Restricted titles are boring amalgamations of intellectual properties, brands, and sequel numbers. Tony Hawk’s Pro Skater 2 or Tom Clancy’s Rainbow Six: Vegas 2 are perfect examples of restricted titles that read like a list of bullet points on a corporate memo. They are required by contract to include Tony Hawk and Tom Clancy in the title, they must reference a particular brand for marketing purposes, and they must differentiate the game from its predecessors.

Restricted titles reflect the way in which large-scale video game developers produce content: iterate, iterate, iterate. The leap in title from Call of Duty 4: Modern Warfare to Call of Duty: Modern Warfare 2, for instance, shows that developers often let market share and brand awareness control the title. Call of Duty 4: Modern Warfare was a bid for players of the first three numbered Call of Duty games.

But once the Modern Warfare brand gained massive cultural awareness, the Call of Duty numeration was dropped altogether. Restricted titles, much like functional titles, feel as if they were produced by a machine rather than a creative team.

The argument for good names

Video game titles don’t have to be functional, adolescent or trademarked into oblivion. Video game titles — even mainstream game titles — can be artful, creative and memorable without sacrificing descriptiveness or clarity. Here are some examples of recent video game titles that got it right.

Mirror’s Edge is a beautiful title, perhaps one of the most captivating mainstream game titles in recent memory. Mirror’s Edge could have easily been given a functional title like "Runner" but, instead, the publishers opted for a name that evokes the precariousness of parkour and the glassy exteriors of the game’s futuristic skyscrapers.

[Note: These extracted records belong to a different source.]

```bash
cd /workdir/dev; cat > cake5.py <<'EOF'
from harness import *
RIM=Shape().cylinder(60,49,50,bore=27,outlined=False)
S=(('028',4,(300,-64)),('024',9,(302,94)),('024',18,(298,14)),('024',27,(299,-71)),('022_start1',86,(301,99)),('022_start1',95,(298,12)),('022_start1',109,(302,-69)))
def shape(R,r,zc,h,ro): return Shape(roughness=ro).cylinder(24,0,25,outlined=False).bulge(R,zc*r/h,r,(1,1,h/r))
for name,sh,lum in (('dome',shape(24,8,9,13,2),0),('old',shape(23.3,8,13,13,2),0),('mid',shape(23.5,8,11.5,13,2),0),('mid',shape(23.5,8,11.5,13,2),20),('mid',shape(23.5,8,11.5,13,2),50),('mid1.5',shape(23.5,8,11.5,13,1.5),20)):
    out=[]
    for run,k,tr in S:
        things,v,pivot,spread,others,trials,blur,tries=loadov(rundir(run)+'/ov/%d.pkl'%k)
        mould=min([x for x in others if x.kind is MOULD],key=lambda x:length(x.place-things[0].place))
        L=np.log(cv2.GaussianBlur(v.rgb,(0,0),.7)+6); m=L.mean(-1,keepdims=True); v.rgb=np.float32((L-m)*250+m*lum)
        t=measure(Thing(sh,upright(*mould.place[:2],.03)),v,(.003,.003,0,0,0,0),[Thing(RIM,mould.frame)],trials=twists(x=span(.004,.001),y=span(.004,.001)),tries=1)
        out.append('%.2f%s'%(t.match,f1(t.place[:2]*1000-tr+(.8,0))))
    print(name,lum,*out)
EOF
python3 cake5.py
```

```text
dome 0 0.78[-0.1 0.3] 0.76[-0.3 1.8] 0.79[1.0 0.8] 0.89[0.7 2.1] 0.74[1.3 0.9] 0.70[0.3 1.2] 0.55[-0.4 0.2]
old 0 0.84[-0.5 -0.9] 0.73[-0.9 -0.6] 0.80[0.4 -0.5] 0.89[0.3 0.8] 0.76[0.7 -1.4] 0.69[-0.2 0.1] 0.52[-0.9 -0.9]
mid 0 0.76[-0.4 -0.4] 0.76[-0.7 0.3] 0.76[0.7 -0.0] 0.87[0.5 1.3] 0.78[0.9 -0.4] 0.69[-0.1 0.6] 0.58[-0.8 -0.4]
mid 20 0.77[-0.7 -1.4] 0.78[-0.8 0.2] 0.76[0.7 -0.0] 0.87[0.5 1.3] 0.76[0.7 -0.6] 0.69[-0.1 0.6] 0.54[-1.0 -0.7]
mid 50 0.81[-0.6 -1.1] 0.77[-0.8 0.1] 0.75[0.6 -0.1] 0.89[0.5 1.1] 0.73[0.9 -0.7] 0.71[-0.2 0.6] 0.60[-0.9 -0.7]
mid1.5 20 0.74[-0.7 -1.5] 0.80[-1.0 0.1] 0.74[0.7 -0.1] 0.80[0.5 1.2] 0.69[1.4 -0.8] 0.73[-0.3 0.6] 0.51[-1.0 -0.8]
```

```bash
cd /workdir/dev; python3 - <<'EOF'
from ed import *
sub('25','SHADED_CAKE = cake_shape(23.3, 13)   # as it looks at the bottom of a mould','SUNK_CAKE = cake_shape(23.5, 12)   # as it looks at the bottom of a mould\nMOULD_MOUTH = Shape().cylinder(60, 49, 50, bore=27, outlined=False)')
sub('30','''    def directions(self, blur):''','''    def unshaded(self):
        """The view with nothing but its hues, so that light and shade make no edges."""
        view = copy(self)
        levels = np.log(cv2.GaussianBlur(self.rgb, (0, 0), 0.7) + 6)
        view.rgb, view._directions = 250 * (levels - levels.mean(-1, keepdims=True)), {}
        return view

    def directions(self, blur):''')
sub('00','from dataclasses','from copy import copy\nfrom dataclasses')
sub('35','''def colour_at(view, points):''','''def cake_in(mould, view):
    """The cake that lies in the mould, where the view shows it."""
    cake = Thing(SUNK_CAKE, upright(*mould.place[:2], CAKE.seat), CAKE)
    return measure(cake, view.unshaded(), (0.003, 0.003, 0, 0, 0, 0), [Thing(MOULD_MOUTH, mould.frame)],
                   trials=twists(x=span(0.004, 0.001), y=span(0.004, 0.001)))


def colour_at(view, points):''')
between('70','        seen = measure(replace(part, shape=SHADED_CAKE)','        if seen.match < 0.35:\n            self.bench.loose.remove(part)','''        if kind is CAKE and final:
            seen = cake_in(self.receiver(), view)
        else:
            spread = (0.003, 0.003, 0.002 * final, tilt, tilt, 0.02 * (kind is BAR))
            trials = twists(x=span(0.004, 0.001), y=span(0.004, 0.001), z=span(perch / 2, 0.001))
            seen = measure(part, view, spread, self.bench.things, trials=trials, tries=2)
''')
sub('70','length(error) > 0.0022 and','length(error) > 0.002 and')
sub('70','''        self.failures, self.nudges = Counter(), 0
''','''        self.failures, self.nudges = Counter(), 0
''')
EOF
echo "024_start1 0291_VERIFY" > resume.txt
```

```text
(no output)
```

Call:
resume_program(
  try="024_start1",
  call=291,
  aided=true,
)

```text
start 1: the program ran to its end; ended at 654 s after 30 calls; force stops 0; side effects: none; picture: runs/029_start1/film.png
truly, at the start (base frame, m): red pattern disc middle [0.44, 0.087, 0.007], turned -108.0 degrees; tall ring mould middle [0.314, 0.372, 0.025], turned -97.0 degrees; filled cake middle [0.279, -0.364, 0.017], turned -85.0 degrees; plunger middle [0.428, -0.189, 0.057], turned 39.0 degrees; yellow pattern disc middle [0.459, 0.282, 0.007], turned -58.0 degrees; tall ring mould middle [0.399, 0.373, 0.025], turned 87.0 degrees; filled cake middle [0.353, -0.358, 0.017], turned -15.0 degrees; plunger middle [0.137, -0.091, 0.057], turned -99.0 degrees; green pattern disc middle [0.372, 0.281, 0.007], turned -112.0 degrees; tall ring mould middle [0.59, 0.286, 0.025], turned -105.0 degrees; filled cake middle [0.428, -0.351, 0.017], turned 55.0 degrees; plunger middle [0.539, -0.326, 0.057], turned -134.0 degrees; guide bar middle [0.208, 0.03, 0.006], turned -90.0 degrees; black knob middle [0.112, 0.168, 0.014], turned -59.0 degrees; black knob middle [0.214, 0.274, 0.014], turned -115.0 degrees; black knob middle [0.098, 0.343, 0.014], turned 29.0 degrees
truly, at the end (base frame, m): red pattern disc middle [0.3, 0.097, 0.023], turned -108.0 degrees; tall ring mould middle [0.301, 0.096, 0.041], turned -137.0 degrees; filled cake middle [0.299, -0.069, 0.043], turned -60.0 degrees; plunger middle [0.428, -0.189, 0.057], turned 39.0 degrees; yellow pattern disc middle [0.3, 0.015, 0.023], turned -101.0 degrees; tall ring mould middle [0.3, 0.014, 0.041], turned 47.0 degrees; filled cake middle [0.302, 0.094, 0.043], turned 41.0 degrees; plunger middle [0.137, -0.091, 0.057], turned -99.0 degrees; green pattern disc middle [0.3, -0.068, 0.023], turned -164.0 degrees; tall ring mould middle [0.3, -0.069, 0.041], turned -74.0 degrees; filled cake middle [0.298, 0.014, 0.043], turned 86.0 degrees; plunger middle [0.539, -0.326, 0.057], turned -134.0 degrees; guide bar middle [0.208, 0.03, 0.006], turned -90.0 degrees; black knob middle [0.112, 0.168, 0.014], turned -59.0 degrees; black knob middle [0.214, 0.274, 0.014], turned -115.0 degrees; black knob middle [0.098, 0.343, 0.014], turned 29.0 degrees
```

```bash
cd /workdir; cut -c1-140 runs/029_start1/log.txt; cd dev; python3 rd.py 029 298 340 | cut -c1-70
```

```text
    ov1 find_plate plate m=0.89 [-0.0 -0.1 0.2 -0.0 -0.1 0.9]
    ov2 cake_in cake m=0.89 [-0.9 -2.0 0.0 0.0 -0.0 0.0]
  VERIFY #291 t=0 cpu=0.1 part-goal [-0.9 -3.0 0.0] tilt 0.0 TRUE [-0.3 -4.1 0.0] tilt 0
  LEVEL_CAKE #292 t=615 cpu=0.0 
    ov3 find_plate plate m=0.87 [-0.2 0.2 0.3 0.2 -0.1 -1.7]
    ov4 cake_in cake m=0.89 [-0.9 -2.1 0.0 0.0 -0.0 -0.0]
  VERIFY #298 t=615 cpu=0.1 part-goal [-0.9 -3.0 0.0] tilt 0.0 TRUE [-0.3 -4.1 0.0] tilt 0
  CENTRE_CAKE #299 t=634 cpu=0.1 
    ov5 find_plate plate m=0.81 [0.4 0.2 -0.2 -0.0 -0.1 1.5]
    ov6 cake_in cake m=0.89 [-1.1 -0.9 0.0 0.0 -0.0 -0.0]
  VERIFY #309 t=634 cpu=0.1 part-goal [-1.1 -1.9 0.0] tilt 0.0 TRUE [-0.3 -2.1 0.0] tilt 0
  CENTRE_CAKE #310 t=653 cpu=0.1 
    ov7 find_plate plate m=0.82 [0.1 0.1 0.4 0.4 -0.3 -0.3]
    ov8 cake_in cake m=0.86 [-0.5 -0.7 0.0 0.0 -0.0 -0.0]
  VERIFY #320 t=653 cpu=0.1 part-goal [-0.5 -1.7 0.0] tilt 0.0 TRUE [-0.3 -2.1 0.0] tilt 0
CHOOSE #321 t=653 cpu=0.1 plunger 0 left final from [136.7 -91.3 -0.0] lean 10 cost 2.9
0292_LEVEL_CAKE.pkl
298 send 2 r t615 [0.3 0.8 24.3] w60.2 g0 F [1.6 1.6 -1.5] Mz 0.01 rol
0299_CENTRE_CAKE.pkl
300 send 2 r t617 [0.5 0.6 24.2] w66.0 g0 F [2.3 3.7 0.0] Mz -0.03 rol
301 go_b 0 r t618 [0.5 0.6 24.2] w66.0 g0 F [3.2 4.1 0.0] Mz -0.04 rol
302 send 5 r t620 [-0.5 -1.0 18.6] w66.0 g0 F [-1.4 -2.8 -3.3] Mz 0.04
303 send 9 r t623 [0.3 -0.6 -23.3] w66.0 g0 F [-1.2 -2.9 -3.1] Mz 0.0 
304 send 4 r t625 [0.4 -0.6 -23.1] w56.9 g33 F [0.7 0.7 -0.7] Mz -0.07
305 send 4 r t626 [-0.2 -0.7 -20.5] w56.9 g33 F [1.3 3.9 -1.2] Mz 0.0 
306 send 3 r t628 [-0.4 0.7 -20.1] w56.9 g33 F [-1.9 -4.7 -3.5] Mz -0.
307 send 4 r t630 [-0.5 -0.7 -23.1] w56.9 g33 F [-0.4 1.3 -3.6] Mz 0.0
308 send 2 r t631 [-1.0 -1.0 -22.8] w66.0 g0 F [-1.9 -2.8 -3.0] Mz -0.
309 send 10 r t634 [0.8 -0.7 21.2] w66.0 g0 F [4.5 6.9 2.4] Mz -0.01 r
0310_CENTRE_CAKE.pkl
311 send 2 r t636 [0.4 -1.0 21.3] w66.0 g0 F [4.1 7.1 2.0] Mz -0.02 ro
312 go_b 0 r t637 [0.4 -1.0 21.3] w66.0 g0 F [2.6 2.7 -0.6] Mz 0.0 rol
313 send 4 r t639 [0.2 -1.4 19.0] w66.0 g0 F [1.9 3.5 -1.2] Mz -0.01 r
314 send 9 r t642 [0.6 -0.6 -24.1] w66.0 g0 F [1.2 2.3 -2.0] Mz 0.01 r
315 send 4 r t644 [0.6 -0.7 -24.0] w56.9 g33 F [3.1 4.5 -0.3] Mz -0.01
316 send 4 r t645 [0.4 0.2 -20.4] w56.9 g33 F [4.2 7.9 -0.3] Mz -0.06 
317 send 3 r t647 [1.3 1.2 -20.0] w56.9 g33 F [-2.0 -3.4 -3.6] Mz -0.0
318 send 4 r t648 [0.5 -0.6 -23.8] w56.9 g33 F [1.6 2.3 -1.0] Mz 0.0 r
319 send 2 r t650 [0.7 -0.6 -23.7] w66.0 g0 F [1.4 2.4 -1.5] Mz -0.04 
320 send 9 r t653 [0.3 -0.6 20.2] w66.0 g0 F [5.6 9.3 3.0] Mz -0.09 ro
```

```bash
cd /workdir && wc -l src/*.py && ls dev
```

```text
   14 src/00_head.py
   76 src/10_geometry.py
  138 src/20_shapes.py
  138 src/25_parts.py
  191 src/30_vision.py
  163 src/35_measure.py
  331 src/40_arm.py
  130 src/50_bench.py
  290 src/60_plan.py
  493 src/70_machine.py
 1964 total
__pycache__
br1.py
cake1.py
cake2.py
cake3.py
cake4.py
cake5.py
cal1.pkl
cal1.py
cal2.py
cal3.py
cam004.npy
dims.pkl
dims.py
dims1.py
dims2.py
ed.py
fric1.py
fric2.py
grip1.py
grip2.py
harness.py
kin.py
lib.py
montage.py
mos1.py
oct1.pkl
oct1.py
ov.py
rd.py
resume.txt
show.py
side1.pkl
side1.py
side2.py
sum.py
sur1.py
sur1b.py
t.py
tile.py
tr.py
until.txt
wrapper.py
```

It’s important that studios choose thoughtful titles that respect the creativity of the work.

Black Rock’s Pure bucked the trend of ATV games with ridiculous functional and adolescent titles like ATV Offroad Fury or MX vs MTV: Alive. In addition to being an exceptional game, the title Pure communicates the beauty of the game’s natural environments and captures the rush of launching off a cliff on an off-road vehicle.

Beyond the obligatory brand tie-in, Amnesia: A Machine for Pigs has an excellent title. The subtitle A Machine for Pigs is dark, mysterious and unconventional. It sparks the imagination while creating a hushed conversation around the game: "What could this possibly mean?" It would have been so easy to call this game Amnesia 2 but The Chinese Room decided to showcase its creativity instead.

Other games like Journey, Gone Home and The Last of Us respect the depth of their content with unique titles that capture the essence of their respective games without overexplaining. But positive examples are all too few for this point in video game history. If you scroll through upcoming releases for 2014 you’ll be hard-pressed to find a mainstream game title that doesn’t fall into one of the three categories outlined in this article.

As video games continue to go through their growing pains as a medium, as writing and characterization improve, and as more talented storytellers are drawn to game development, it’s important that studios choose thoughtful titles that respect the creativity of the work.

After all, a rose by any other name might smell just as sweet, but only a very limited audience would stop to smell a rose called Bonestorm.

The views expressed in this article are those of the author and do not necessarily represent the views of, and should not be attributed to, Polygon as an organization.